Zum gesunden Hass erzogen
Tatsächlich wurde ab den Fünfzigerjahren in der Regel keine physische Gewalt mehr angewendet. Um ein Geständnis, also die "Offizialisierung" von illegal beschafften Informationen zu bekommen, wurden raffinierte psychologische Methoden verwendet: Systematisch versuchten Vernehmer, entweder Ohnmachtsgefühle, Schuldgefühle oder Angst zu erzeugen oder allmählich ein Vertrauensverhältnis aufzubauen, sie drohten oder belohnten. Sie isolierten die Häftlinge und verweigerten ihnen jede Kommunikation außerhalb des Verhörs.
"Die Schließer habe ich als lebendes Inventar gesehen. Die waren wie Roboter. Wie Maschinen. Zum gesunden Hass erzogen. 'Komm'n Se, Geh'n Se, Steh'n Se', war alles, was die sagten. Aber damit kam ich klar", sagt der Zeitzeuge.
Schlimmer war für ihn die Begegnung mit den anderen Gefangenen im Strafvollzug in Cottbus. Mit acht anderen Häftlingen war er zusammen in einer Zelle. Sieben politisch Verfolgte und der Zellenälteste, ein Schwerverbrecher, der die besondere Befugnis hatte, für Ordnung zu sorgen. Als Furian hier seine Absicht bekundete, in der DDR bleiben zu wollen, folgte ein Spießrutenlauf.
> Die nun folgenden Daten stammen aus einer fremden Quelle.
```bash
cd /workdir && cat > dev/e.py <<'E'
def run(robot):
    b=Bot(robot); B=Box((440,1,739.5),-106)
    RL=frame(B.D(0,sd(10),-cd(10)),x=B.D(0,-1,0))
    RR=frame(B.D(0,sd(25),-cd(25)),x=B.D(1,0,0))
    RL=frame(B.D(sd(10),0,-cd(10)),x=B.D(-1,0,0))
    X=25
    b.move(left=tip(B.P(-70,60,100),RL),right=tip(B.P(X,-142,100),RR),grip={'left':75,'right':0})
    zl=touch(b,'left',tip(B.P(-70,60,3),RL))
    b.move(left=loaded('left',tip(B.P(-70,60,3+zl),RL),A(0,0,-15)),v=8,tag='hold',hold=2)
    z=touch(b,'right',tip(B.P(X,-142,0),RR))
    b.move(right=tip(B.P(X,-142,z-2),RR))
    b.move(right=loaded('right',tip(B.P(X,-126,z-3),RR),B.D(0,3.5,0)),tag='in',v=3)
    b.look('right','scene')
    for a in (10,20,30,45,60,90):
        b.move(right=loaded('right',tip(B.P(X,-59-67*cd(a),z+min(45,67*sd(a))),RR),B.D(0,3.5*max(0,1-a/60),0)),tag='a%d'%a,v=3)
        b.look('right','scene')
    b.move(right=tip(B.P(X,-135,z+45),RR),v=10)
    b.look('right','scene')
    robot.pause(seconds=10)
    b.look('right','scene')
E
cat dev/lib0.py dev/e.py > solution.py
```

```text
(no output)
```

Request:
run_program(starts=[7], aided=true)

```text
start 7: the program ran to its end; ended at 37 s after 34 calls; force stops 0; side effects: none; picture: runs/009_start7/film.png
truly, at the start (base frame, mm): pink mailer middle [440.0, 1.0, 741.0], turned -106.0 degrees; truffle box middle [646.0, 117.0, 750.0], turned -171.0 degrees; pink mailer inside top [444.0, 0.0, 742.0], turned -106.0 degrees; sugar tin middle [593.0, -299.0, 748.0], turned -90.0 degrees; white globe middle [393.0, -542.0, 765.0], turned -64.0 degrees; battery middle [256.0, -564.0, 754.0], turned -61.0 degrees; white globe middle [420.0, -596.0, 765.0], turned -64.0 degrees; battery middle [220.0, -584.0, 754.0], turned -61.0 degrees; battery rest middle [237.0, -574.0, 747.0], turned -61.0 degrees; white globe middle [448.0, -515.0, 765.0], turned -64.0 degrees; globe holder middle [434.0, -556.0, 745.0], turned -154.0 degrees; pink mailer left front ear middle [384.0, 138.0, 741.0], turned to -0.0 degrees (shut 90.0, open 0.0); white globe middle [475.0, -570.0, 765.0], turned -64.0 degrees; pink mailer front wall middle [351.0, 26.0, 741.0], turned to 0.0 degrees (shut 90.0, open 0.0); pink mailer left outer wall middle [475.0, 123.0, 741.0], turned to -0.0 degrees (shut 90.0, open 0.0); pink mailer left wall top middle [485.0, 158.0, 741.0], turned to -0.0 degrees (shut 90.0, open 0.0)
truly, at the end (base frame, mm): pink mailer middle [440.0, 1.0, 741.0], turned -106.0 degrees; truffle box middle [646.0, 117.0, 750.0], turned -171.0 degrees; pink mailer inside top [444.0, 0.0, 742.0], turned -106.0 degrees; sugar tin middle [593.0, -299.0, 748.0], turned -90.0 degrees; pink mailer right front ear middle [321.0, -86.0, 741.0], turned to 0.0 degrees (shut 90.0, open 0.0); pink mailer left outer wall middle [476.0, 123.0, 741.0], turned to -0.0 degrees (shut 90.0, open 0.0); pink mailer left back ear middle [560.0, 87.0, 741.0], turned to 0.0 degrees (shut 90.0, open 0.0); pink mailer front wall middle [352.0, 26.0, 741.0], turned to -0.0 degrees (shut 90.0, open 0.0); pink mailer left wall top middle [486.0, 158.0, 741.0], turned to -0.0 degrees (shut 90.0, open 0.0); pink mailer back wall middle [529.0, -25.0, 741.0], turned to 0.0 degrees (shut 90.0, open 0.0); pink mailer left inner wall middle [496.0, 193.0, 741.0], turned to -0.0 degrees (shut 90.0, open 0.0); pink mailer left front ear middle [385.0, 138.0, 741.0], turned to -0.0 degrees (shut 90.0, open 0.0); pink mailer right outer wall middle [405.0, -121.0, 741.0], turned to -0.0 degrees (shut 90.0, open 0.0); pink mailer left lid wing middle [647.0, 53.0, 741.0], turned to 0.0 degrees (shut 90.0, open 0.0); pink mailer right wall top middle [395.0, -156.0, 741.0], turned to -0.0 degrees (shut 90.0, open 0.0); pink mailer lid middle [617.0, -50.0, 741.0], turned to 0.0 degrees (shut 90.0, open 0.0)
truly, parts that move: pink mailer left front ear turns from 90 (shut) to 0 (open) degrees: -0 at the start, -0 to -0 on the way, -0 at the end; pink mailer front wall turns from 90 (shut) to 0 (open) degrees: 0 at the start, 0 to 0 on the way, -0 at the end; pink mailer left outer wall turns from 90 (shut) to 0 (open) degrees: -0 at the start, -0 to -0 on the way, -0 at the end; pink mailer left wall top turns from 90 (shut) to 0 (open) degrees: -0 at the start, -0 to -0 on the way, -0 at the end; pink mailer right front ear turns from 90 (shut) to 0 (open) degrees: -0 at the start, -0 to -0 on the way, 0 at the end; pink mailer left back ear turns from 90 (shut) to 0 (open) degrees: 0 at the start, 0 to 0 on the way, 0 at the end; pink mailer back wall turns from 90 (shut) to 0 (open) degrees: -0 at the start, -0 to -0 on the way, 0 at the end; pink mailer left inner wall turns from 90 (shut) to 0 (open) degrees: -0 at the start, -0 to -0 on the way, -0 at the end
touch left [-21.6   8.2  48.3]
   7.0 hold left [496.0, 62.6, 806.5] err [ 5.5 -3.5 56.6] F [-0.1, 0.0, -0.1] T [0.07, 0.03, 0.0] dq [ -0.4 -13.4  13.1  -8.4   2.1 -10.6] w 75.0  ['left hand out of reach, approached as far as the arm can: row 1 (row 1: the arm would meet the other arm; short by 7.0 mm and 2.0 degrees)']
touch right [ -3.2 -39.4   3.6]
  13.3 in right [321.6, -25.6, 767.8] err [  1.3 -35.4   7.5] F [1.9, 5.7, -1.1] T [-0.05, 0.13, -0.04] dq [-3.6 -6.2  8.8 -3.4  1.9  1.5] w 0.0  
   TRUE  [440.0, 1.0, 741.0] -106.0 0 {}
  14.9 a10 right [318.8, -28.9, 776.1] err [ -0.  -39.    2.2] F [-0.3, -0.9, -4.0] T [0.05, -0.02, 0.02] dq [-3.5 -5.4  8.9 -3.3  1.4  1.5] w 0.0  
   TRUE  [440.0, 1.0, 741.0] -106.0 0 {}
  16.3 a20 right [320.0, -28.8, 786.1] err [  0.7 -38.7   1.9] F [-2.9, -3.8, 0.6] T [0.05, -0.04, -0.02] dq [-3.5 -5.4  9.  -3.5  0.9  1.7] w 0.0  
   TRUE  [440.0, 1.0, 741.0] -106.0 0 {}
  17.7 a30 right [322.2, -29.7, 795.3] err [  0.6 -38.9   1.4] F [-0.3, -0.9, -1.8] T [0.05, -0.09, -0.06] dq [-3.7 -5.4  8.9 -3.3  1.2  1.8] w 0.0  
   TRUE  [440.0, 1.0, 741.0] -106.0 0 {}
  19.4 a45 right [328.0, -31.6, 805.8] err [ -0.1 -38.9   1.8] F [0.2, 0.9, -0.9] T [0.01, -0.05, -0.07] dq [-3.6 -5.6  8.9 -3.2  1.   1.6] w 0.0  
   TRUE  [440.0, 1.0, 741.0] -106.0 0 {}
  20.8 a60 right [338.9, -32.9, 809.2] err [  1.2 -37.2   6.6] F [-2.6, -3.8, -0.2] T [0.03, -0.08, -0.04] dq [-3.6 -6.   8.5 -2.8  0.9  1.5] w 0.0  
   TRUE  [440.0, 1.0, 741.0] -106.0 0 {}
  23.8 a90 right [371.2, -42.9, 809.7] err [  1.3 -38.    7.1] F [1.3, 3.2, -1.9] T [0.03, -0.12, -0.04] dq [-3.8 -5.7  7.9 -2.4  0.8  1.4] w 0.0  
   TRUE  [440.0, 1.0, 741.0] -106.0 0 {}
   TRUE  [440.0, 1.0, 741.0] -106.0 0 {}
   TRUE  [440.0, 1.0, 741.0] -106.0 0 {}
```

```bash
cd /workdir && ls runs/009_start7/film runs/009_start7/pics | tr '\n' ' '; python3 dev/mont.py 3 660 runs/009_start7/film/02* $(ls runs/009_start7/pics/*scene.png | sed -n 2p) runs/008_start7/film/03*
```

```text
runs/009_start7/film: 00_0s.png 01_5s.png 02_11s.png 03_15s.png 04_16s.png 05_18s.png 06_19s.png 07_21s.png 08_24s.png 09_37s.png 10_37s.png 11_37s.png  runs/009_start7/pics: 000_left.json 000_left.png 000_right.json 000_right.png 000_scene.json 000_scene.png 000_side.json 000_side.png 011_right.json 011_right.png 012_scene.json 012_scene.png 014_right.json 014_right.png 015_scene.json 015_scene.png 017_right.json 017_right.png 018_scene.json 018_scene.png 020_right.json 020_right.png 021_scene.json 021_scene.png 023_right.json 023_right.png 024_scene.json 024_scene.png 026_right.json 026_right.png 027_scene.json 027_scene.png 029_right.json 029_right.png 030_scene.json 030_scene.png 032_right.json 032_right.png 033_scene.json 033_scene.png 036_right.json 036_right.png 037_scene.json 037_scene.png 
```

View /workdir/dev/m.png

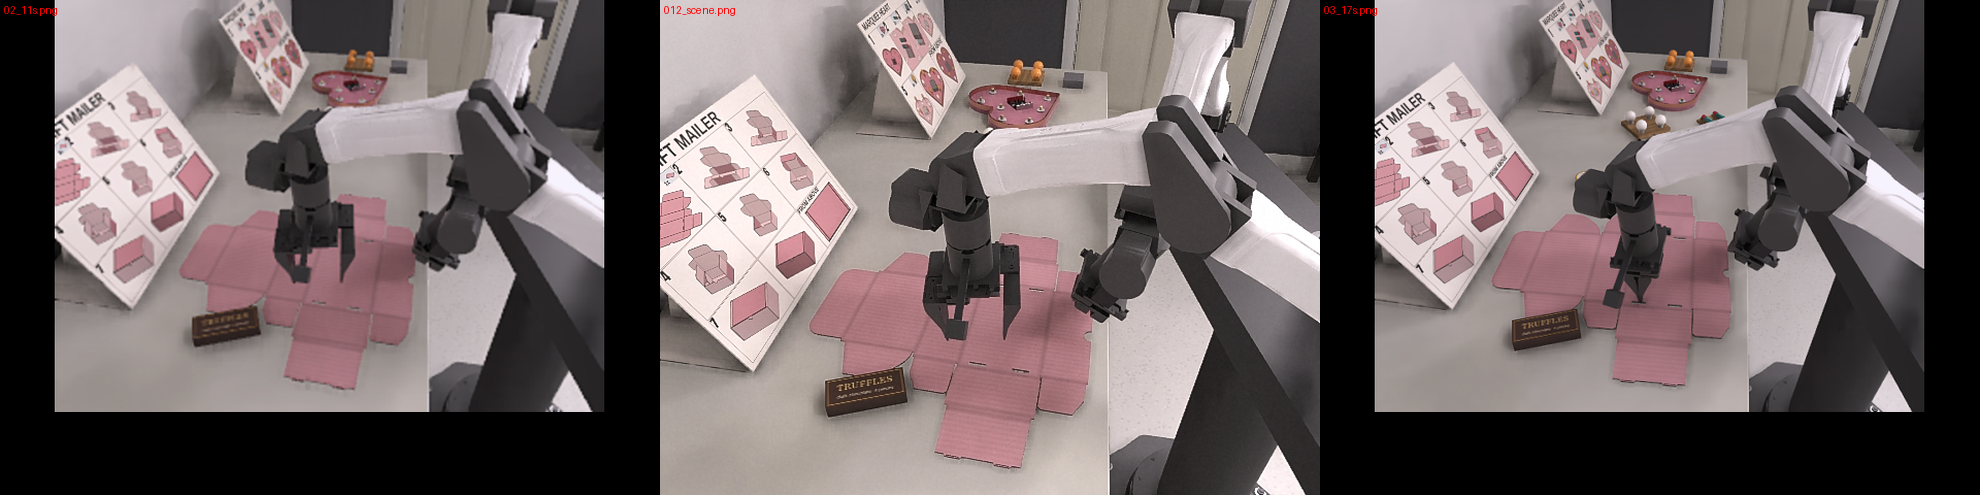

Seit seiner frühesten Jugend hatte er die DDR verachtet, hier galt er als "Kommunistensau". "Ich habe mich tot gestellt. Ich wollte nichts wissen, nicht nachdenken, möglichst keine Gefühle entwickeln."
Täter - Menschen von der anderen Seite
Unter den Zeitzeugen, die durch Hohenschönhausen führen, nimmt Furian eine Art Sonderrolle ein. Bereits 1989 hat er angefangen, Menschen von "der anderen Seite", der Täterseite, zu interviewen, so zum Beispiel seinen ehemaligen Vernehmer oder seine Richterin.
Er habe keine Vorbehalte, wolle nicht verallgemeinern, nicht verurteilen. "Ich will selbst für mich entscheiden - nur für mich, nicht für andere -, wer ein Quäntchen meiner Verachtung verdient hat und wer meinen Respekt, zum Beispiel dadurch, dass er Einsicht zeigt." Nur wenige ehemalige Häftlinge sind dazu willens oder in der Lage. Viele schweigen ihr Leben lang über ihre Erfahrungen. Andere verarbeiten diese, indem sie darüber sprechen, weitere, indem sie anklagen.
Nach neunzig Minuten drängt sich die Besuchergruppe auf engstem Raum in die Freigangzelle, umgeben von hohen, mit Stacheldraht überspannten Mauern. Hier sammelt sich die ganze unheimliche Kälte des Ortes und klebt an den Mauern, hängt in der Luft. Die Besucher klatschen, Furian geht und setzt sich wieder an den Metalltisch im Besucherzentrum, nippt an seinem zweiten Moccacino und wartet darauf, dass seine letzte Führung für heute beginnt.